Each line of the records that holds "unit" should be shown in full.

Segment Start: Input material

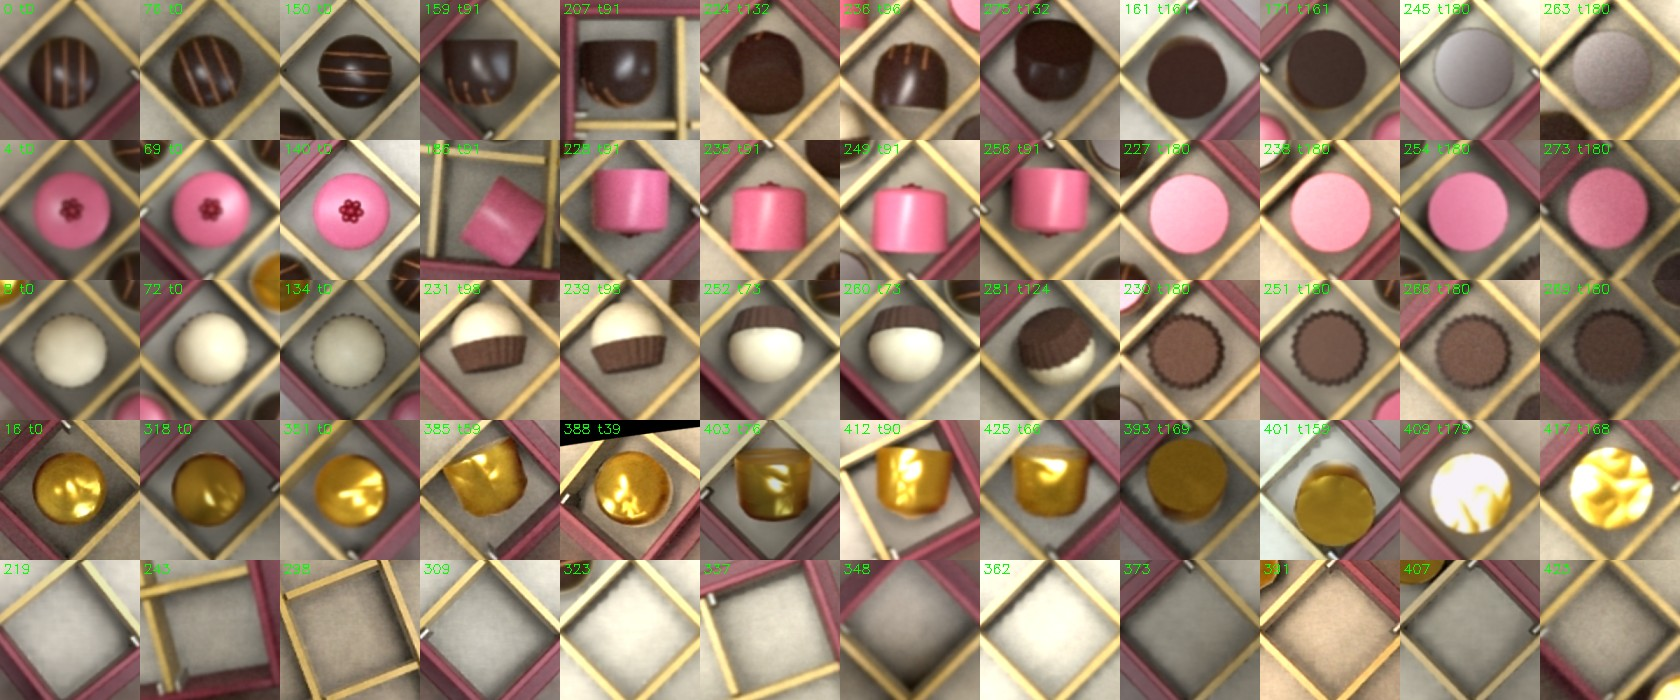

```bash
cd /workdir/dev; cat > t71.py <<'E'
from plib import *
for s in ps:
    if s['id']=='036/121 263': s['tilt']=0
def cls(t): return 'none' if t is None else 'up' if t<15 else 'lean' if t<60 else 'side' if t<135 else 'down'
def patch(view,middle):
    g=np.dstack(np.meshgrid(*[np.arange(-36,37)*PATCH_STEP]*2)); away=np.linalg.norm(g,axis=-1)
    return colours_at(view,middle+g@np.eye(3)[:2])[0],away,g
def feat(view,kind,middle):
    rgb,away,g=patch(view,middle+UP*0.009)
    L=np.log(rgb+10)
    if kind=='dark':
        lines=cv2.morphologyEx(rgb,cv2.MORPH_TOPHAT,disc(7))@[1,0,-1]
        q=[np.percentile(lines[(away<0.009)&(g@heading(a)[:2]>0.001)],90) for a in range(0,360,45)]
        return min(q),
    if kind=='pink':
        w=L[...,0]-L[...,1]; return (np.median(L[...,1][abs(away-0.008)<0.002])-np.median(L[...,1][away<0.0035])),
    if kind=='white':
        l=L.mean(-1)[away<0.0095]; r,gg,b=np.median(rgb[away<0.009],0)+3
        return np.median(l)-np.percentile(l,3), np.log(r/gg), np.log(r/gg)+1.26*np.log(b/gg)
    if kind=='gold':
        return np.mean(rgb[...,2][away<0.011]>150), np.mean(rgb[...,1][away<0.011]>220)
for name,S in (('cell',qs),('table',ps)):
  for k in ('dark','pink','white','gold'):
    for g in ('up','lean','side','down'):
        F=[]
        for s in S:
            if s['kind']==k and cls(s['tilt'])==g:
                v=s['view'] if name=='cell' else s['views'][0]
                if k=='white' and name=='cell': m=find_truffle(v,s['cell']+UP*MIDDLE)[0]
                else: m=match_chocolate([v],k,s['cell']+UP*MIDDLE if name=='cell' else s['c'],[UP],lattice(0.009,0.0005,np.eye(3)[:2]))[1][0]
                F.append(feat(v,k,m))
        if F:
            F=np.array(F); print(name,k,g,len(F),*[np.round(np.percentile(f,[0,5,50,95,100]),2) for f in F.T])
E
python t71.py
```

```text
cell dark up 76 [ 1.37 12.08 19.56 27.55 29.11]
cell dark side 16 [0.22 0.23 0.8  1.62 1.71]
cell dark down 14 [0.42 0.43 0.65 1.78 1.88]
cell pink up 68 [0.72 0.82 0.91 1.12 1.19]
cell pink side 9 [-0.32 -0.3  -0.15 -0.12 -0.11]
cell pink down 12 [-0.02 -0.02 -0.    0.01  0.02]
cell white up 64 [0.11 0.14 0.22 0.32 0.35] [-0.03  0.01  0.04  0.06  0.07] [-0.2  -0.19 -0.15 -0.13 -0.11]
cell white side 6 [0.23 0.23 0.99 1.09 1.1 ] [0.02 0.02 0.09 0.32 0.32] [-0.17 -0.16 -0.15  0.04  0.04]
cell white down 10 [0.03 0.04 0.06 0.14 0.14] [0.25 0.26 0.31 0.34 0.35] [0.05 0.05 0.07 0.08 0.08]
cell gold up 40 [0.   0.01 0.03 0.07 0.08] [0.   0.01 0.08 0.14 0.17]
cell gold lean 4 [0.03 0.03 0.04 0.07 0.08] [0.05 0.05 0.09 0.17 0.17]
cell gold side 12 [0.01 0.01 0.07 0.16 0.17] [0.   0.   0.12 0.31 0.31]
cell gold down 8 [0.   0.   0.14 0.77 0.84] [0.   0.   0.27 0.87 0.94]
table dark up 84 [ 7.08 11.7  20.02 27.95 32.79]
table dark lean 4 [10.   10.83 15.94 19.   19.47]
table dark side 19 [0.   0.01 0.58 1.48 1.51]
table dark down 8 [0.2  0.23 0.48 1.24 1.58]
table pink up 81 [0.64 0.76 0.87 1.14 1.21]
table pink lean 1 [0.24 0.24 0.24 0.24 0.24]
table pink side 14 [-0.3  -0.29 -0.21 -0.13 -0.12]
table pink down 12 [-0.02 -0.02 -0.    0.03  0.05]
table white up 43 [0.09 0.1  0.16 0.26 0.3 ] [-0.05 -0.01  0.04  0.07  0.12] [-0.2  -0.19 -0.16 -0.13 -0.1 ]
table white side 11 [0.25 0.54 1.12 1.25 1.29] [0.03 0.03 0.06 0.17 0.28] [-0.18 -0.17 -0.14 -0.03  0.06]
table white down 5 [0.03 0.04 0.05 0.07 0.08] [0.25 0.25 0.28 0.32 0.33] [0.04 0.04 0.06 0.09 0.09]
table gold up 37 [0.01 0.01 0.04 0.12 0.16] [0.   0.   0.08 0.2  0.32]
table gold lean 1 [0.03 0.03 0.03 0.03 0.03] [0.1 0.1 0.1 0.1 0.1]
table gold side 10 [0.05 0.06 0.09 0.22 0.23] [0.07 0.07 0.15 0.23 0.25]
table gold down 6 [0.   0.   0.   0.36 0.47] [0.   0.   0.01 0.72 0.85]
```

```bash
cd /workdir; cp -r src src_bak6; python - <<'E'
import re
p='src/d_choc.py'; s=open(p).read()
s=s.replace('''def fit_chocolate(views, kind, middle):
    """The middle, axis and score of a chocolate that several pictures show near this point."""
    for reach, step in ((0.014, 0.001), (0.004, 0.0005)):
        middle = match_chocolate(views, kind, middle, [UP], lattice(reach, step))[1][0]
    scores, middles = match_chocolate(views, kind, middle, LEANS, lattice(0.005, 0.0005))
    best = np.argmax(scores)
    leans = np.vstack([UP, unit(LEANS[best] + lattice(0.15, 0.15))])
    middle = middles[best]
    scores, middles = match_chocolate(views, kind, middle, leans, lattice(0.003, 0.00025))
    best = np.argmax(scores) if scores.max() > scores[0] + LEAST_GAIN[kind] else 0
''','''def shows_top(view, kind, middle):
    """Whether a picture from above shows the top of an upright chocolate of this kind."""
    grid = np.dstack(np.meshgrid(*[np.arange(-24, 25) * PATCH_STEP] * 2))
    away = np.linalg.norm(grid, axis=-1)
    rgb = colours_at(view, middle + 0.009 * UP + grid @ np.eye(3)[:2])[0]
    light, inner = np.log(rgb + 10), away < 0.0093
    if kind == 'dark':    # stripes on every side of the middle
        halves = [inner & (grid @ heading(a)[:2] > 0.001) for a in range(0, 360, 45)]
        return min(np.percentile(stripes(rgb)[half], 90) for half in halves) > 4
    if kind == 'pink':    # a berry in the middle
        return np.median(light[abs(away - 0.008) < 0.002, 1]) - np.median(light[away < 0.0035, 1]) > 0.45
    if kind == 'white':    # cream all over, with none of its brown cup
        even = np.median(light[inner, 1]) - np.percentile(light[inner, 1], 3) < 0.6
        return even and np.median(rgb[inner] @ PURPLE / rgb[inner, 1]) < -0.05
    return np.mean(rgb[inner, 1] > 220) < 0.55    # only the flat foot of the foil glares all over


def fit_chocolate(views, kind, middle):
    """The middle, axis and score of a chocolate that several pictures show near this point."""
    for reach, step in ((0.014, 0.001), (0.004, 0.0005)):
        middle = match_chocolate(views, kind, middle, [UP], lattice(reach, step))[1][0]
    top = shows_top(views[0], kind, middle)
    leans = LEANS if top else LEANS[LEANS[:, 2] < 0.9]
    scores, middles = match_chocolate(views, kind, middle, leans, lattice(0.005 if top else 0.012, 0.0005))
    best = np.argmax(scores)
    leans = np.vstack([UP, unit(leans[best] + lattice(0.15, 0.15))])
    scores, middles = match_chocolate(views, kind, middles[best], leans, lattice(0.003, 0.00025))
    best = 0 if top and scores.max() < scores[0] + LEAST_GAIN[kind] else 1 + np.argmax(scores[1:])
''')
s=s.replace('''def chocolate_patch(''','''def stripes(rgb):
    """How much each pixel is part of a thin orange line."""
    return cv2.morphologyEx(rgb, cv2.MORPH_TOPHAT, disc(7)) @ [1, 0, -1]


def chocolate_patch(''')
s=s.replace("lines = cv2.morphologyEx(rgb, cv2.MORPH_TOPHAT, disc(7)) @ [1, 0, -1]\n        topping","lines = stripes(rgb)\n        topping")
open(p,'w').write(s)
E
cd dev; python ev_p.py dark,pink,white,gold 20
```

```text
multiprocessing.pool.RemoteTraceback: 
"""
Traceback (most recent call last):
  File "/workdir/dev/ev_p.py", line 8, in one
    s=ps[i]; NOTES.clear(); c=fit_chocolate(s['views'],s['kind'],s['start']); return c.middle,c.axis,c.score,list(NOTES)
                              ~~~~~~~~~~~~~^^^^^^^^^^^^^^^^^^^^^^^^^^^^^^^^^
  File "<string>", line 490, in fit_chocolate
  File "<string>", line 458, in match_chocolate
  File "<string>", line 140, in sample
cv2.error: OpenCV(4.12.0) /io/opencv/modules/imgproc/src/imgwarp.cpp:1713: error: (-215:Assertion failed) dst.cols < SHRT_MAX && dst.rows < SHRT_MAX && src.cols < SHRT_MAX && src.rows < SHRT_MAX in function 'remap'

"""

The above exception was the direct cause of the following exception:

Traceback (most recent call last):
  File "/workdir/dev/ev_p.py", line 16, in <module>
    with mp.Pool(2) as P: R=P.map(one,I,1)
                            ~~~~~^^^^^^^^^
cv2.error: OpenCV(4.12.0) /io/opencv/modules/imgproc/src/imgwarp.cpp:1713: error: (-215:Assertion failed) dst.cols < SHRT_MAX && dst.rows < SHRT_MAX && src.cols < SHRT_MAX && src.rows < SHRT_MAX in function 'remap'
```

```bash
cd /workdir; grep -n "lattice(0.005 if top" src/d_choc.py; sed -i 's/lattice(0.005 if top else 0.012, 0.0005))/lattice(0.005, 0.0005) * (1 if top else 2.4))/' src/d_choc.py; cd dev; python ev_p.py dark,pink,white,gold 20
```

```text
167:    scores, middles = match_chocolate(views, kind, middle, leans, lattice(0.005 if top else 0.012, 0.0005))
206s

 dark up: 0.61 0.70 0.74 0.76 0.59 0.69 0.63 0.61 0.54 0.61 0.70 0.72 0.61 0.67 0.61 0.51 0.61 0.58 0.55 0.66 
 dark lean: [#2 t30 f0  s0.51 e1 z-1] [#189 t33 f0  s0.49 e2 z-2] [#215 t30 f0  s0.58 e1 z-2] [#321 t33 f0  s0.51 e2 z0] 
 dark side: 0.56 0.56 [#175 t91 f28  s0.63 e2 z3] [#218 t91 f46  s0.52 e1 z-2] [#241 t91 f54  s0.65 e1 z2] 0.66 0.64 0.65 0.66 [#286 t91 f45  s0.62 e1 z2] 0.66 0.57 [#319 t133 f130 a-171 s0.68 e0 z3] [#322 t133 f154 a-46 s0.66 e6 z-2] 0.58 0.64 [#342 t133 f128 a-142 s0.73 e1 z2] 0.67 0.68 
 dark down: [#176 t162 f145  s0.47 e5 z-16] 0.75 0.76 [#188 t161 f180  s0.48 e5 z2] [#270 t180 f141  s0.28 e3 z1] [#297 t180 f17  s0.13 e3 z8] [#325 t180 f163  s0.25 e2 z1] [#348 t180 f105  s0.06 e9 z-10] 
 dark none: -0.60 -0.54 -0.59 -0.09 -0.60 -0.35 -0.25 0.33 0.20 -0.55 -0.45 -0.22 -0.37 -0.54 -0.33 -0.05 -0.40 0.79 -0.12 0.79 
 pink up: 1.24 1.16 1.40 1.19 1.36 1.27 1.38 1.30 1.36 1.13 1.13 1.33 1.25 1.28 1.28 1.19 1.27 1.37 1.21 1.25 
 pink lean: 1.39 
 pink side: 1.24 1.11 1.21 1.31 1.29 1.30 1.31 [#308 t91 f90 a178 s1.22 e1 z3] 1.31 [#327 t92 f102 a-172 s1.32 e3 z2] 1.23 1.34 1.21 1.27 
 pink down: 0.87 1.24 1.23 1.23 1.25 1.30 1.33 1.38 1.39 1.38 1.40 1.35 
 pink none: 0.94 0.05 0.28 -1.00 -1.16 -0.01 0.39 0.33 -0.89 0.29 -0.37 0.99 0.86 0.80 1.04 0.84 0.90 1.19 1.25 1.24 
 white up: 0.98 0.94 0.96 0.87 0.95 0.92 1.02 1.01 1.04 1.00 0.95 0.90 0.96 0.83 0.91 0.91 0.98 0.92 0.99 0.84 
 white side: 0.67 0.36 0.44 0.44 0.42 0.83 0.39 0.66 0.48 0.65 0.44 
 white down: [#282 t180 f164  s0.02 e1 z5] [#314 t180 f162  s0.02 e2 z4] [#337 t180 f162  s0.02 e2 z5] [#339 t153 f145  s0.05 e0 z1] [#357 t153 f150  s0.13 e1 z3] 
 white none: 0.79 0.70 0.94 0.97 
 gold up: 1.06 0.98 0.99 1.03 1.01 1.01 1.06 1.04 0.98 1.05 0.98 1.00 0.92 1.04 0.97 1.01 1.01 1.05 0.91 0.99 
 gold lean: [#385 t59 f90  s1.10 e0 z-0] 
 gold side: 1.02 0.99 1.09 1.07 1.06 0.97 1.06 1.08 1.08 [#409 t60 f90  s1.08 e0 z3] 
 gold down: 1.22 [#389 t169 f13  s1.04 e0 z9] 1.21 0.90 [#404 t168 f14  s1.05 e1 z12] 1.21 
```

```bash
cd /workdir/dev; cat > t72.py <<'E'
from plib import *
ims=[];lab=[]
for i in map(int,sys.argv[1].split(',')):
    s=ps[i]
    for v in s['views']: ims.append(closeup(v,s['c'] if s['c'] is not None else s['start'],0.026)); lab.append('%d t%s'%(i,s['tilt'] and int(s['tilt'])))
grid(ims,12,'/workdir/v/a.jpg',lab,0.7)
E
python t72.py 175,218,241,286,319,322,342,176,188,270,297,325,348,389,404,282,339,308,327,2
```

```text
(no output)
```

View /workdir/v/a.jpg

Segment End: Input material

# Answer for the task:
    leans = np.vstack([UP, unit(LEANS[best] + lattice(0.15, 0.15))])
    leans = np.vstack([UP, unit(leans[best] + lattice(0.15, 0.15))])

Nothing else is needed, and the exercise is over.